There are a hundred things that need to get done around a farm at this time of year. Some of them (like making sure each animal is carrying good weight into the winter) started months ago. Others can't really be addressed until the last cutting of hay or corn is in. Most of these are things that you learn by doing, and you've been doing all your life, and you know why if anyone asks, but no one does so you don't generally think about the reason. Most of these are things that you do because that's how a well-run farm operates. Many of them are things that they don't teach in ag school.

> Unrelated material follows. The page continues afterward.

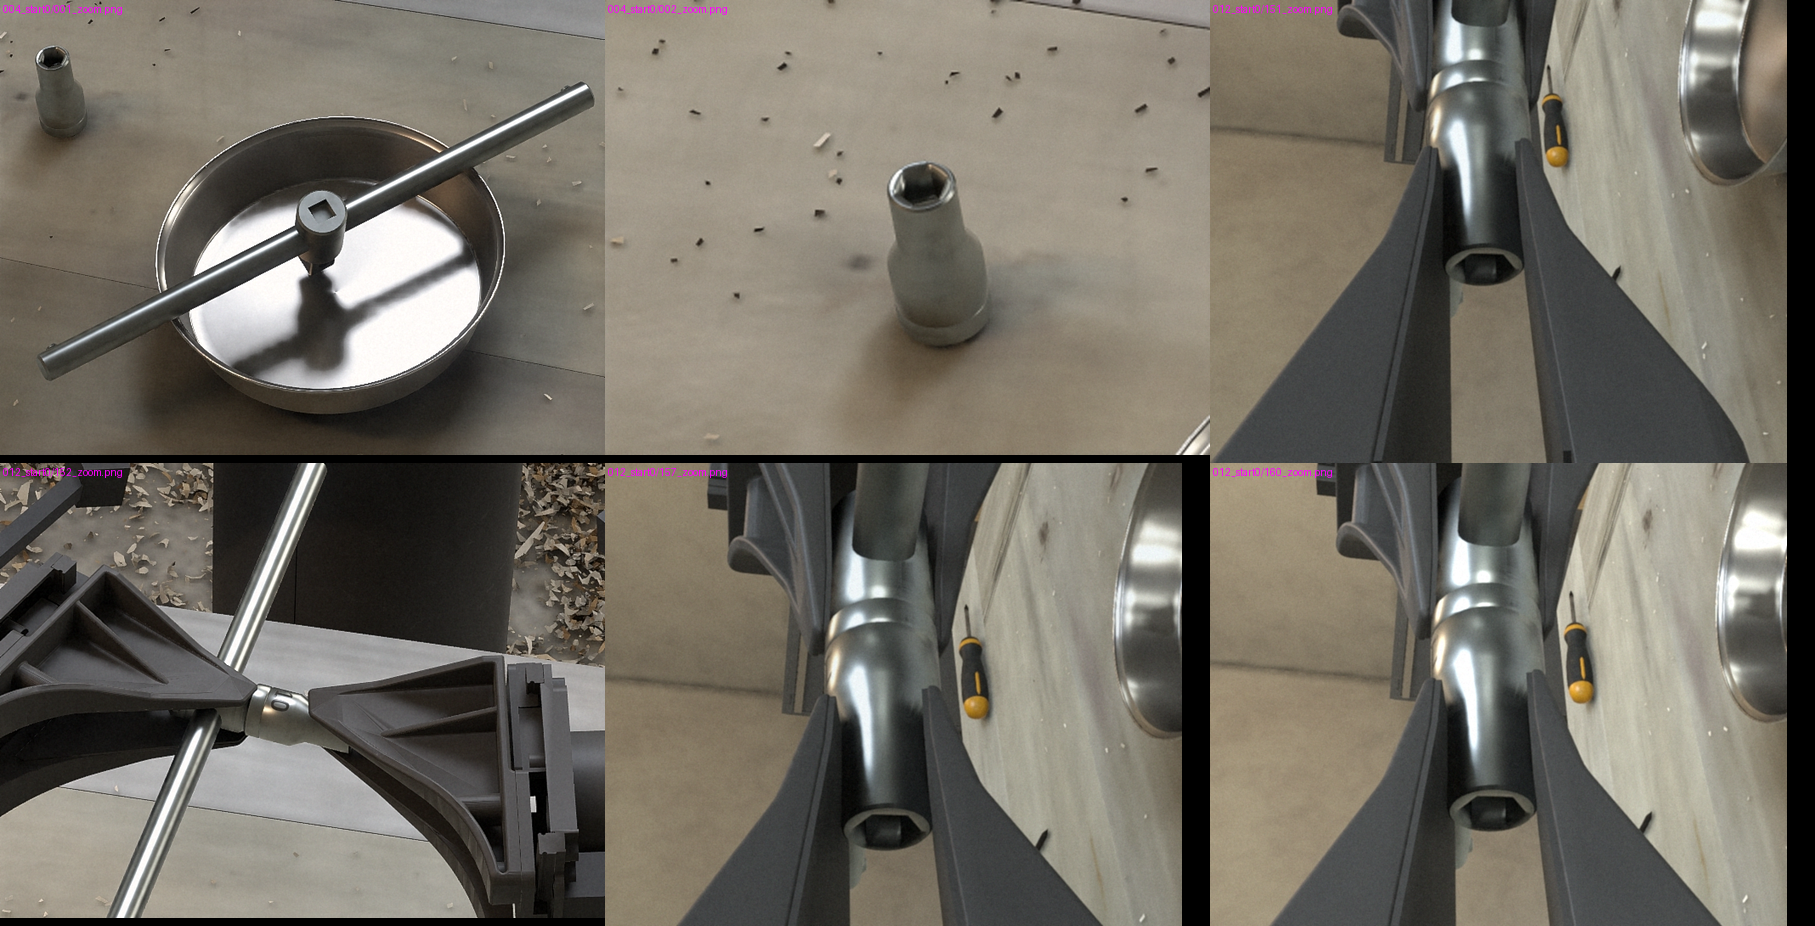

I was chatting with a colleague a while back, and expressing my concern that family farms around here are dying just at the time when I'd like to see (and momentum is starting to build behind) more localized food production. We have a number of "farmer's markets" in and around Backboro, but probably half of the produce sold there (and maybe more than half, this year) is commercial product from California, or Mexico, or Chile. Local farmland's getting sold off for residential lots or consolidated under corporate ownership; farm kids are going to school to learn marketing, or computer technology, or retail management.
What concerns me is that low-emission farming is labor-intensive farming. As a result, the economies of corporate-sized scale pretty much disappear. Local food production, low-emission food production, could well be the salvation of the family farm -- at least, in the north-eastern USA. But you can't save the family farm when there aren't any more family farms to save, and you can't have family farms without family farmers, and while family farmers don't have to be born, that's the easiest way to go. If you're going to train someone to be a family farmer, the trainer better be someone who grew up farming. Even then, it takes a while (several years for niche herb and vegetable production, longer for truck farmers, longer still for stock farmers). And we're running out of folks qualified to be trainers. Not to put too fine a point on it, they're dieing off. And State Land-grant U isn't in the business of filling that need.
I heard once that if you wanted to build a new Gothic cathedral today, you couldn't do it. The story was that there just aren't any stonecutters with the right skillset any more. I can't swear to the truth of it, but it wouldn't surprise me. After all, family farms hit their hay-day (sorry!) a lot more recently that Gothic cathedrals did. And, absent the necessary attention, they crumble to dust a lot faster.